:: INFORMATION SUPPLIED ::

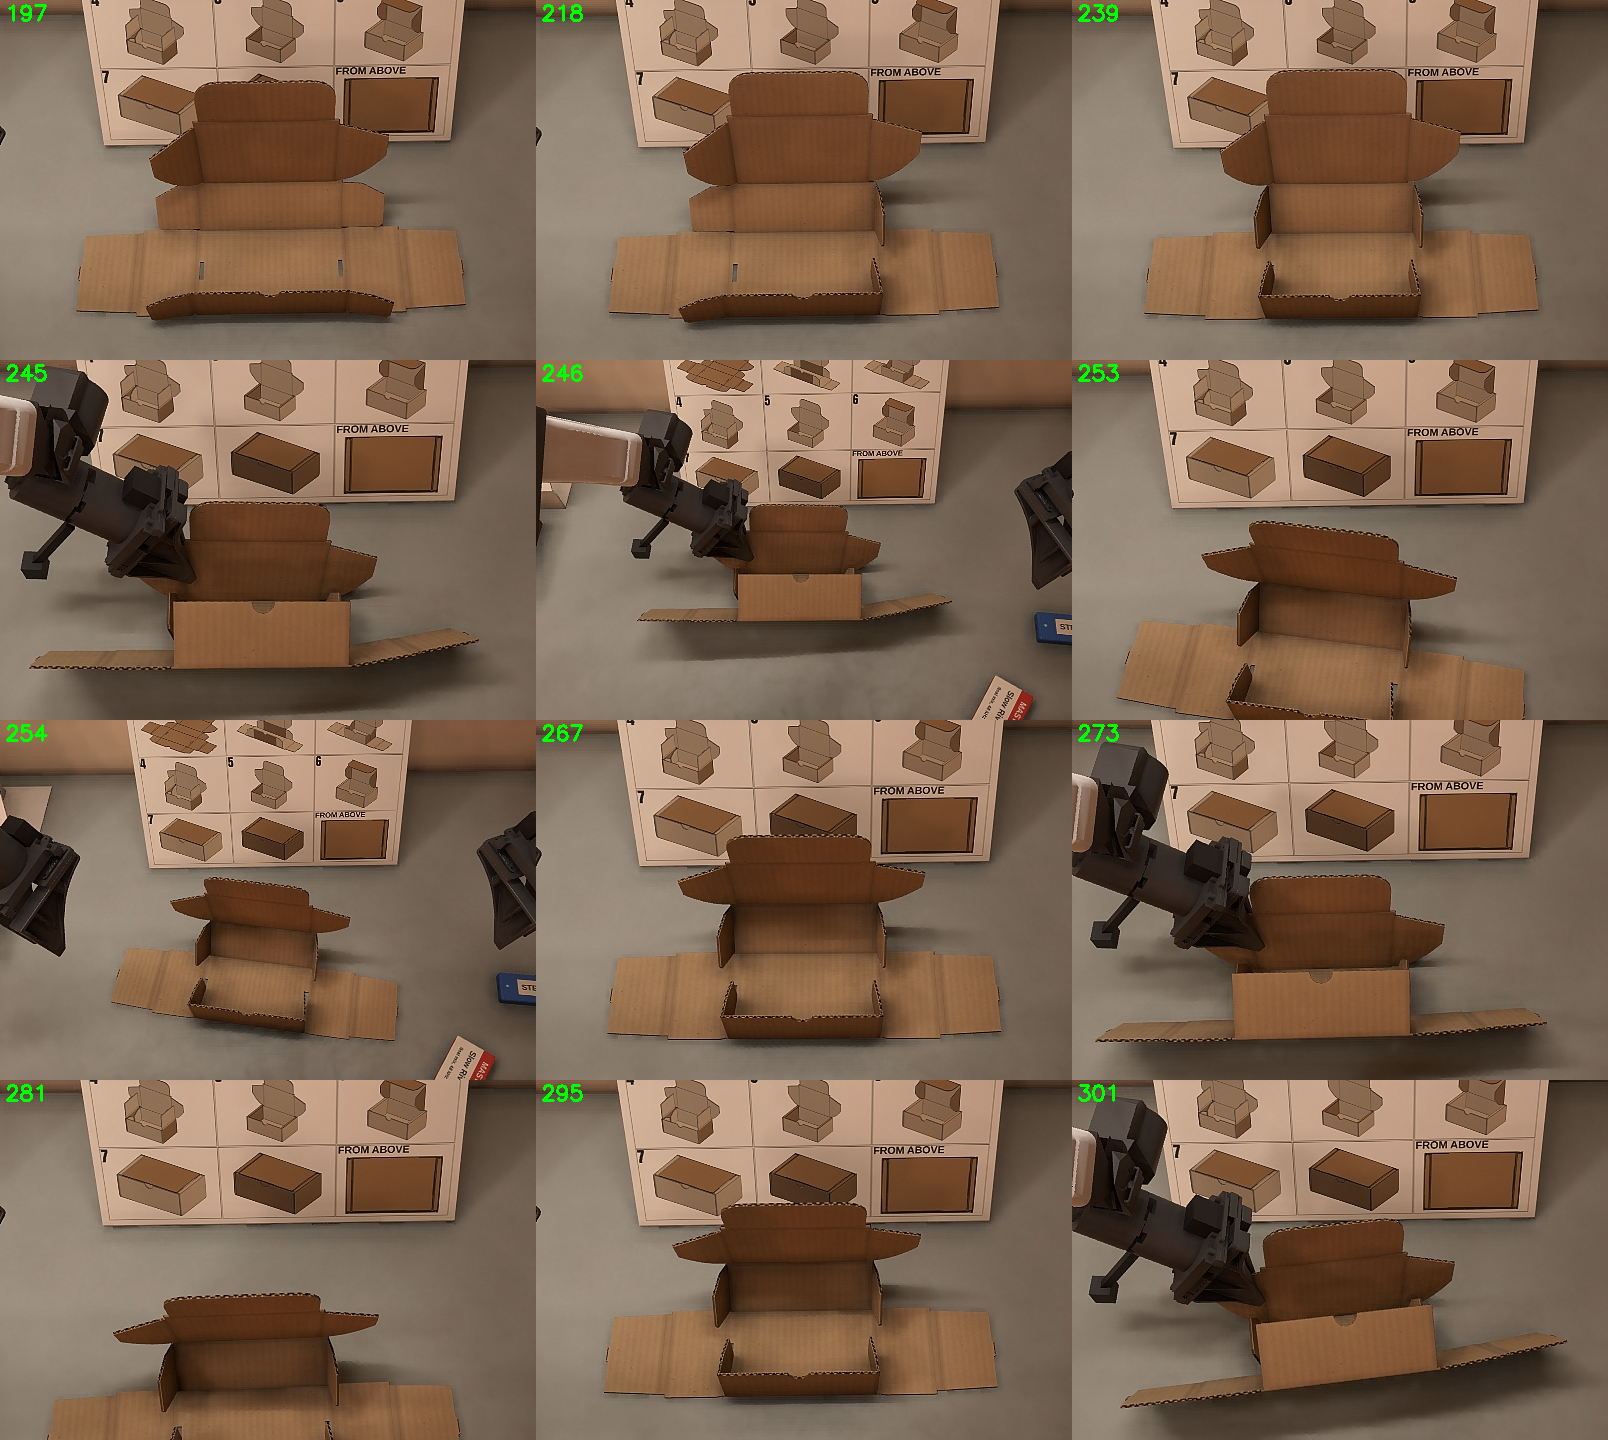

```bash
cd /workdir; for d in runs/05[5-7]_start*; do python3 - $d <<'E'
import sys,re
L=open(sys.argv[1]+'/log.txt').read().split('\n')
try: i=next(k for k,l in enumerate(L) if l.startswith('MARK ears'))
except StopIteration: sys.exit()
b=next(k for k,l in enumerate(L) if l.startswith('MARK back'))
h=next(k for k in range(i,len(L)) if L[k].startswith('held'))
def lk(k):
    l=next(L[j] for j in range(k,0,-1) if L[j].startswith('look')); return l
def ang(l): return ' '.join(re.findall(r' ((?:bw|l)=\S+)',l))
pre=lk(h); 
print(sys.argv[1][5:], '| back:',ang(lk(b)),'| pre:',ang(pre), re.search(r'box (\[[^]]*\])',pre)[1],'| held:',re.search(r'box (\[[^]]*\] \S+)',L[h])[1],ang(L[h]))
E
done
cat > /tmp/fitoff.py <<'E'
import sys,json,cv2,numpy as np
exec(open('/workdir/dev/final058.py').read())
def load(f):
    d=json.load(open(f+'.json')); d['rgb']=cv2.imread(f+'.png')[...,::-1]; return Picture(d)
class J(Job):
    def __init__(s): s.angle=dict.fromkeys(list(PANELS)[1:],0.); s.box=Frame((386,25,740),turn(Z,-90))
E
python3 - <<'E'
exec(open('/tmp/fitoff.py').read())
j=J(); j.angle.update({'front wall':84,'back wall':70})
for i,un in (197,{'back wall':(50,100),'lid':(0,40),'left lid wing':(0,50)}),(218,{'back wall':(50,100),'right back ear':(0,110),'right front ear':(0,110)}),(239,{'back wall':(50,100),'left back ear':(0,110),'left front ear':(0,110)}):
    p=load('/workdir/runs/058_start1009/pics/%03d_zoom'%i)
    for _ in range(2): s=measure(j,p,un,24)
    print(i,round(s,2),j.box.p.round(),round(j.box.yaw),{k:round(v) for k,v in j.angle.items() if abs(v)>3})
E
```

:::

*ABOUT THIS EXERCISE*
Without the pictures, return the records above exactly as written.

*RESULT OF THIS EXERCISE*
```bash
cd /workdir; for d in runs/05[5-7]_start*; do python3 - $d <<'E'
import sys,re
L=open(sys.argv[1]+'/log.txt').read().split('\n')
try: i=next(k for k,l in enumerate(L) if l.startswith('MARK ears'))
except StopIteration: sys.exit()
b=next(k for k,l in enumerate(L) if l.startswith('MARK back'))
h=next(k for k in range(i,len(L)) if L[k].startswith('held'))
def lk(k):
    l=next(L[j] for j in range(k,0,-1) if L[j].startswith('look')); return l
def ang(l): return ' '.join(re.findall(r' ((?:bw|l)=\S+)',l))
pre=lk(h); 
print(sys.argv[1][5:], '| back:',ang(lk(b)),'| pre:',ang(pre), re.search(r'box (\[[^]]*\])',pre)[1],'| held:',re.search(r'box (\[[^]]*\] \S+)',L[h])[1],ang(L[h]))
E
done
cat > /tmp/fitoff.py <<'E'
import sys,json,cv2,numpy as np
exec(open('/workdir/dev/final058.py').read())
def load(f):
    d=json.load(open(f+'.json')); d['rgb']=cv2.imread(f+'.png')[...,::-1]; return Picture(d)
class J(Job):
    def __init__(s): s.angle=dict.fromkeys(list(PANELS)[1:],0.); s.box=Frame((386,25,740),turn(Z,-90))
E
python3 - <<'E'
exec(open('/tmp/fitoff.py').read())
j=J(); j.angle.update({'front wall':84,'back wall':70})
for i,un in (197,{'back wall':(50,100),'lid':(0,40),'left lid wing':(0,50)}),(218,{'back wall':(50,100),'right back ear':(0,110),'right front ear':(0,110)}),(239,{'back wall':(50,100),'left back ear':(0,110),'left front ear':(0,110)}):
    p=load('/workdir/runs/058_start1009/pics/%03d_zoom'%i)
    for _ in range(2): s=measure(j,p,un,24)
    print(i,round(s,2),j.box.p.round(),round(j.box.yaw),{k:round(v) for k,v in j.angle.items() if abs(v)>3})
E
```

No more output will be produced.